TAGESABLAUF STATION:
Auf Station gab es nur wenige Blutentnahmen zu erledigen, da hierfür eigens eine Abnehmerin angestellt war. 2-3 Blutentnahmen und ebenso viele Venenverweilkanülen (VVK) blieben für mich übrig und waren somit schnell erledigt.
Während ich die ersten Wochen im Team Heiko war und dort eher wenig zu tun hatte - dafür aber früh heimgehen und mir den Tag frei einteilen konnte - wechselte ich danach zum Team Carsten. Dort durfte ich in der Morgenvisite meine Patienten vorstellen, Medikation empfehlen und an- und absetzen sowie Arztbriefe und Anamnesen erstellen. Ich habe ausnahmslos zu jedem einzelnen Arztbrief eine Korrektur mit durchdachtem Feedback bekommen. Bei meinen Vorschlägen zu Diagnostik und Therapie war es genauso.

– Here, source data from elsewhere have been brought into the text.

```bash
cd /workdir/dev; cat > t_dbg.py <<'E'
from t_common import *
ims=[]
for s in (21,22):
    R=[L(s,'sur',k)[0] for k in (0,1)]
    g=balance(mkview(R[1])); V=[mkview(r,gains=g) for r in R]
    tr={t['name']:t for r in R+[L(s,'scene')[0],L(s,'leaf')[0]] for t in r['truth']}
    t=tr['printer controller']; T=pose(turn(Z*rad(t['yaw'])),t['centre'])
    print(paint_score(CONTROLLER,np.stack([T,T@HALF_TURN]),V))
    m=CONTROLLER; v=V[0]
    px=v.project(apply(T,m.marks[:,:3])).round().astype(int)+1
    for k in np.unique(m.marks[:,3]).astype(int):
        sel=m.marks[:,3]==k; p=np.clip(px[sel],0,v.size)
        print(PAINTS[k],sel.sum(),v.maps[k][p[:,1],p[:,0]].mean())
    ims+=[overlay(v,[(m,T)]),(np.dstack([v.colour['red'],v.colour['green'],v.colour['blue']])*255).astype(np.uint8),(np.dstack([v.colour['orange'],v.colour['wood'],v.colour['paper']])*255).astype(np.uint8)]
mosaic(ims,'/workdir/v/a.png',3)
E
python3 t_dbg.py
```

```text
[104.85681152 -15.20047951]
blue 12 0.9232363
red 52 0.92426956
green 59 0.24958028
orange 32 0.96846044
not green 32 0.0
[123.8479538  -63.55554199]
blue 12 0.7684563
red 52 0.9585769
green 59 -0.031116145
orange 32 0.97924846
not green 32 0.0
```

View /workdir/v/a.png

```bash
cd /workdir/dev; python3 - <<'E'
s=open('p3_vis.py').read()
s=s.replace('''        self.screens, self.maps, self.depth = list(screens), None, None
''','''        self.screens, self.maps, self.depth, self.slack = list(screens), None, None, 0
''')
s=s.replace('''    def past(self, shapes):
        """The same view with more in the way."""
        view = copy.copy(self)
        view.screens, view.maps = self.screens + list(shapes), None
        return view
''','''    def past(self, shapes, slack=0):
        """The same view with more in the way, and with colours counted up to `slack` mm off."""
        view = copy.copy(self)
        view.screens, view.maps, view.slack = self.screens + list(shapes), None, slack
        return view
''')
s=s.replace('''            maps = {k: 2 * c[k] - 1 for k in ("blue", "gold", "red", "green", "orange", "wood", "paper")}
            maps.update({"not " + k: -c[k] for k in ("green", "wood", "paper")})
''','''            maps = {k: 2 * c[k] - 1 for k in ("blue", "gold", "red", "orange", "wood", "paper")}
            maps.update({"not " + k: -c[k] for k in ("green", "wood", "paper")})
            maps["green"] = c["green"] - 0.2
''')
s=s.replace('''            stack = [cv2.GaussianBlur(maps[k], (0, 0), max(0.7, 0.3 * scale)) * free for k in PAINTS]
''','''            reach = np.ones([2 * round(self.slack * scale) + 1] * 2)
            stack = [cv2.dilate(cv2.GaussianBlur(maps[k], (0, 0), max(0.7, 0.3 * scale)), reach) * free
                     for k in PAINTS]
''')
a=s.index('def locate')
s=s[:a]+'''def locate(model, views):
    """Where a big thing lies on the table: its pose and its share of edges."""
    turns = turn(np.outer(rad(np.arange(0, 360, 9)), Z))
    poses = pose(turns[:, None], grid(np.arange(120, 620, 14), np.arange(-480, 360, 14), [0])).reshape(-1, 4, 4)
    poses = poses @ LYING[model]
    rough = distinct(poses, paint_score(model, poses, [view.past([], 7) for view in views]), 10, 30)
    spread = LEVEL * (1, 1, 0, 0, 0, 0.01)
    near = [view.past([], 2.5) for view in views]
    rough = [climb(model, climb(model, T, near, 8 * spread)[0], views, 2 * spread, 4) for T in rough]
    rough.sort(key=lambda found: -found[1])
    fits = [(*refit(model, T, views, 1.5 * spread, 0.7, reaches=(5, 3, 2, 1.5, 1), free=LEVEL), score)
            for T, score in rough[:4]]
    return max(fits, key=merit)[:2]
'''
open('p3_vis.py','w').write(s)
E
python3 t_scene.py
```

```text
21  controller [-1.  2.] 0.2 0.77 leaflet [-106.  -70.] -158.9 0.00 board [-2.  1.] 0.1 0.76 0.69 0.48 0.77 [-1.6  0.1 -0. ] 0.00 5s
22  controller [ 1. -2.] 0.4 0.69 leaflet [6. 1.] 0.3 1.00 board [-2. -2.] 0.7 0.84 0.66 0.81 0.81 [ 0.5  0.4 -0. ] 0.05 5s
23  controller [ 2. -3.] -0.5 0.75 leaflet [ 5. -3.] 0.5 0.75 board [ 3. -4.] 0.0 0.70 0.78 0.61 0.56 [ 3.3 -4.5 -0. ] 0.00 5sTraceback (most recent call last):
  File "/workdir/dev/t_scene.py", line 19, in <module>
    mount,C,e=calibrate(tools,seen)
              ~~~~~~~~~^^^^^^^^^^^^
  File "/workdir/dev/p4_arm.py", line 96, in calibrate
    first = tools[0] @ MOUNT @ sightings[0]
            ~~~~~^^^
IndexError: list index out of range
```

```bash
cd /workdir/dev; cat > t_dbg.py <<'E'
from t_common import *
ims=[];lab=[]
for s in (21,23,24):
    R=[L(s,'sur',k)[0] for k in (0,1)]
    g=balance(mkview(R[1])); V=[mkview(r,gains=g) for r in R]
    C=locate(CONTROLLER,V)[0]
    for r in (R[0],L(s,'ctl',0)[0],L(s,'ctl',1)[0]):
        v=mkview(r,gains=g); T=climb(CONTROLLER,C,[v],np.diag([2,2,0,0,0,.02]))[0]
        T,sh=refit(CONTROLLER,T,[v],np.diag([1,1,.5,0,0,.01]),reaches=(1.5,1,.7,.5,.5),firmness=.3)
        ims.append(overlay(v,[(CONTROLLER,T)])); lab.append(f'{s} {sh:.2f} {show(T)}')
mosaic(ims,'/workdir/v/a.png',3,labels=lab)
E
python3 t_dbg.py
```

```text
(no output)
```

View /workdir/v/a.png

Weiterer Bestandteil der täglichen Stationsarbeit war die Wund- und Verbandsvisite. Die meisten gefäßchirugischen Patienten haben chronische, schlecht heilende Wunden, die eine komplexe und strukturierte Wundversorgung nötig machen. Wir versorgten die Wunden immer in Zweierteams, wobei einer der Anreicher und der andere der eigentliche Wundversorger war. Ich durfte schon früh die Rolle des Versorgers übernehmen und habe da auch einiges lernen können.
FEIERABEND:
Wenn Heiko mich nach halb 2 noch in der Klinik antraf, schickte er mich in der Regel nach Hause. Bei Carsten musste ich bis ca. 15 Uhr bleiben, war dafür aber mit voller Verantwortung ins Team eingebunden.
FAZIT:
Das Tertial war so gut, dass ich jetzt ernsthaft mit dem Gedanken spiele, doch Chirurg zu werden. Ich kann die Gefäßchirurgie im Klinikum Neukölln jedem Kommilitonen nur wärmstens ans Herz legen - egal, ob Chirurgie-interessiert oder nicht!